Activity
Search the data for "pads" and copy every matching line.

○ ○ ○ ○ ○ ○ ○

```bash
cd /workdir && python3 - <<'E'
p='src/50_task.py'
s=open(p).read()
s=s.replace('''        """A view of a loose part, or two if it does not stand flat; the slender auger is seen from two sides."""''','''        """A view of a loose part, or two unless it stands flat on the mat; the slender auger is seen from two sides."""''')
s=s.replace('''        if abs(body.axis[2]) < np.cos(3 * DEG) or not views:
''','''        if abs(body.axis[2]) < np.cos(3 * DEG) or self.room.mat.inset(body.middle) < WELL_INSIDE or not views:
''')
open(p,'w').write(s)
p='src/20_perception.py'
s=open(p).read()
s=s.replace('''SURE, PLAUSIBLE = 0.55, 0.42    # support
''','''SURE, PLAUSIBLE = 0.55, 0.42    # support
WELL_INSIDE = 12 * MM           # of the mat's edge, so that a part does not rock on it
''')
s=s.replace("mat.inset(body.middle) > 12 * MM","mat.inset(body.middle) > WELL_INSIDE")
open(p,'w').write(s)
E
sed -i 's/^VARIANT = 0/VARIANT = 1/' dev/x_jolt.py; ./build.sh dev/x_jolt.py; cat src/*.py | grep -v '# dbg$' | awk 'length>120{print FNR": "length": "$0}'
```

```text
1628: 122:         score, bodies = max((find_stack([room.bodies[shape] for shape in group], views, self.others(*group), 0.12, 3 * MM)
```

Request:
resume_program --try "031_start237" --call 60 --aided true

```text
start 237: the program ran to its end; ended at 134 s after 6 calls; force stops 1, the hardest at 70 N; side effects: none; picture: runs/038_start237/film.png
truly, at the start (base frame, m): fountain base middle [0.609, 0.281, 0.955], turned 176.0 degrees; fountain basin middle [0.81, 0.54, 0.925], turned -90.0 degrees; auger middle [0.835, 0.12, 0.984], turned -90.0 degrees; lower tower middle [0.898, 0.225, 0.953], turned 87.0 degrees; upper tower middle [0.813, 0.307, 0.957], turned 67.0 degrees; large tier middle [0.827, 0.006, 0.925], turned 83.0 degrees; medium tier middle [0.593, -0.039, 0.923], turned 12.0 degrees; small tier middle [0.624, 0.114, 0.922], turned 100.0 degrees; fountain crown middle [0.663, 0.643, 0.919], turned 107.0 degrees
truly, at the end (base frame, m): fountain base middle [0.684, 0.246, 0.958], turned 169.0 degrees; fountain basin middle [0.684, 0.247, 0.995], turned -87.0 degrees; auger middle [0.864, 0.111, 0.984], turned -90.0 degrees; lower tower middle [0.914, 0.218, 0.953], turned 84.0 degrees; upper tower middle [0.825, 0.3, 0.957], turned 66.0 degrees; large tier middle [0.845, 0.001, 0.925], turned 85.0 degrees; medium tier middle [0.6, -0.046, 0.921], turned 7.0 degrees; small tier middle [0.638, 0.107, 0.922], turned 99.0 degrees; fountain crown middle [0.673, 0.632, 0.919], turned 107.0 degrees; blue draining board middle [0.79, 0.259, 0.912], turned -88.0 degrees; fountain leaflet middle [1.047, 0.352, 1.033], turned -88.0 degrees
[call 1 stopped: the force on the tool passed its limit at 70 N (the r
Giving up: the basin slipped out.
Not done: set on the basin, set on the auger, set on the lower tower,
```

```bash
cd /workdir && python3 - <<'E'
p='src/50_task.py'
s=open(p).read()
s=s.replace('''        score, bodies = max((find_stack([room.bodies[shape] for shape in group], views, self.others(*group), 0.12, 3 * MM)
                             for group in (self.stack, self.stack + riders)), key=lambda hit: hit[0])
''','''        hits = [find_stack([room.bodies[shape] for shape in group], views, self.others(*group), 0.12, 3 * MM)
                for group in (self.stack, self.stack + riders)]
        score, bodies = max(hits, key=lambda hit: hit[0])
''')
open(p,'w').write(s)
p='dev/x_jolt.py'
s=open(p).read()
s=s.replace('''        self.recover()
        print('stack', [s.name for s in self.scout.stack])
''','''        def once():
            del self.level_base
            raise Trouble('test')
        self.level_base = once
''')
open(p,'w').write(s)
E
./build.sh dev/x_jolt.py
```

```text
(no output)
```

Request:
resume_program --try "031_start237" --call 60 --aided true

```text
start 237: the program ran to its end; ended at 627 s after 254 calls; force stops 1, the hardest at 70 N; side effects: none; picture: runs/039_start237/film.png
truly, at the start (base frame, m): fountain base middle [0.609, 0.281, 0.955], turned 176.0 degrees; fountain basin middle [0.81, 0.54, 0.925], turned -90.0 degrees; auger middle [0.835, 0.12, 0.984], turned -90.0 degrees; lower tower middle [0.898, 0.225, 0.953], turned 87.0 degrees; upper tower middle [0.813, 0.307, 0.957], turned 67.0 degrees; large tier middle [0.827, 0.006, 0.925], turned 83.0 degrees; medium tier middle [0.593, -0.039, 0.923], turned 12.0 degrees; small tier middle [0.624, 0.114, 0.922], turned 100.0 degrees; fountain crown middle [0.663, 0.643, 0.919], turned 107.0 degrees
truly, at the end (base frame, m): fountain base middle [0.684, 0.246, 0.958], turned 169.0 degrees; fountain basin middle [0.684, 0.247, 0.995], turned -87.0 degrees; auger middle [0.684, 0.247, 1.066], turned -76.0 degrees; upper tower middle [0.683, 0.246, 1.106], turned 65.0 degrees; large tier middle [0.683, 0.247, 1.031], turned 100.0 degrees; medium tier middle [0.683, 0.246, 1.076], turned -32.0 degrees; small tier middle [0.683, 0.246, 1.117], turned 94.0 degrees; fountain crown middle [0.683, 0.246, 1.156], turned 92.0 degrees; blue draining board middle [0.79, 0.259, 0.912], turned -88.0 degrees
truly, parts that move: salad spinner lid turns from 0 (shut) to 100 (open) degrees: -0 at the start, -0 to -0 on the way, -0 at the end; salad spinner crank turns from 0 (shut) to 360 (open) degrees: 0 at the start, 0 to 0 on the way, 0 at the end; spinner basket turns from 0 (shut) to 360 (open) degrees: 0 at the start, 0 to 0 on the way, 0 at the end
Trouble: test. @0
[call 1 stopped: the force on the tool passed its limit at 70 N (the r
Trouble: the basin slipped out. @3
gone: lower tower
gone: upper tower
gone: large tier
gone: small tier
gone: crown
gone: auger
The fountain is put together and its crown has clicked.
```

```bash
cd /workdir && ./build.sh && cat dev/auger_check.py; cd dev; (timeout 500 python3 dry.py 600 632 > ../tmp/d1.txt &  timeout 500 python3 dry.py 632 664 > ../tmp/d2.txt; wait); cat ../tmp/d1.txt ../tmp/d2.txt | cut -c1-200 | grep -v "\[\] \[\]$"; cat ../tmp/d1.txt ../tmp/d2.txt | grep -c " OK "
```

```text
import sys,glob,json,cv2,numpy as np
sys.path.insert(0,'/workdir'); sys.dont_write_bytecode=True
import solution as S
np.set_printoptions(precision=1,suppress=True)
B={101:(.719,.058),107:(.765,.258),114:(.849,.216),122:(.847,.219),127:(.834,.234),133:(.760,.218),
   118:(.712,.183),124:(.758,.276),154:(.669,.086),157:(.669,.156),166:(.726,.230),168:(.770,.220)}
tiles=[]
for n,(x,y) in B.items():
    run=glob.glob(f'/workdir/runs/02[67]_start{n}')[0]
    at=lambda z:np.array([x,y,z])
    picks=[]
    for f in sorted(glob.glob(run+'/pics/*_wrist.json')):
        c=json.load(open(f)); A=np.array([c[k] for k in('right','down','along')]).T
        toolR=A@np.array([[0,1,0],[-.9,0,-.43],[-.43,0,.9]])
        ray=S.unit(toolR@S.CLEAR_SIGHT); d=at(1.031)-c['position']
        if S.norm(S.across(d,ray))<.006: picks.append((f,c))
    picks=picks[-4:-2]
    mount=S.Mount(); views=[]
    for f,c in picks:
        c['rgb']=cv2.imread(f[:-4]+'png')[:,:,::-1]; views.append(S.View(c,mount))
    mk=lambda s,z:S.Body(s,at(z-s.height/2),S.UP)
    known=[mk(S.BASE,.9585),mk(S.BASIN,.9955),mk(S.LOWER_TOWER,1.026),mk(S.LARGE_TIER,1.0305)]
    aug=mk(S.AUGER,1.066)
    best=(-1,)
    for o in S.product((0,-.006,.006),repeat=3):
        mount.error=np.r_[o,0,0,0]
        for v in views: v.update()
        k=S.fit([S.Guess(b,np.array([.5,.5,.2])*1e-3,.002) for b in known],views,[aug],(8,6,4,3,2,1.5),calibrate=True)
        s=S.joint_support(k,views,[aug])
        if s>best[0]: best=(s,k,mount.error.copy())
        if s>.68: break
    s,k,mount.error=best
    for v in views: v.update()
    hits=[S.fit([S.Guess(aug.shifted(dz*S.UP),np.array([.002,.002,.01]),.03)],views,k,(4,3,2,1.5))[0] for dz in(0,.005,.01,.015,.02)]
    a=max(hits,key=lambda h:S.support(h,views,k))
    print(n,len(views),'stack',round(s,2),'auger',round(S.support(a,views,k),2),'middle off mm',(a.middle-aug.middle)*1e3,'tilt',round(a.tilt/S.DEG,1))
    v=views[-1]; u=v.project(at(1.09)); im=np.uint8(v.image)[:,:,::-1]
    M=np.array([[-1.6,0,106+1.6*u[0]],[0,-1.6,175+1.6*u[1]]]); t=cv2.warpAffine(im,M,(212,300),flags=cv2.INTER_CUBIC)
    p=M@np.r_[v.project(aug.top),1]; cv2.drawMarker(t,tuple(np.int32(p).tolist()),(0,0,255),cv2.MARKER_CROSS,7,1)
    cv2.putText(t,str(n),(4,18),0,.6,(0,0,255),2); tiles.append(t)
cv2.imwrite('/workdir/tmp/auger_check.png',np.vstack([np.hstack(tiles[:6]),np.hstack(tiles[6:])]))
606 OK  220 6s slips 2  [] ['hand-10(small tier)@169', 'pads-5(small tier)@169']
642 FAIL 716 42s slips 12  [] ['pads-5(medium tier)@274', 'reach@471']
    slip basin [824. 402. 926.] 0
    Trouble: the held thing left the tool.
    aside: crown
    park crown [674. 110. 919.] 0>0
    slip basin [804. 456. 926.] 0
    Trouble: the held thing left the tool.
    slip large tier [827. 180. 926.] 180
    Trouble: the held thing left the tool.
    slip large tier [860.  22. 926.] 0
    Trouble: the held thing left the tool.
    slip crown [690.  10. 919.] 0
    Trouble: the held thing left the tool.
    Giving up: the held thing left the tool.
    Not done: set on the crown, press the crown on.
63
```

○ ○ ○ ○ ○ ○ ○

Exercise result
606 OK  220 6s slips 2  [] ['hand-10(small tier)@169', 'pads-5(small tier)@169']
642 FAIL 716 42s slips 12  [] ['pads-5(medium tier)@274', 'reach@471']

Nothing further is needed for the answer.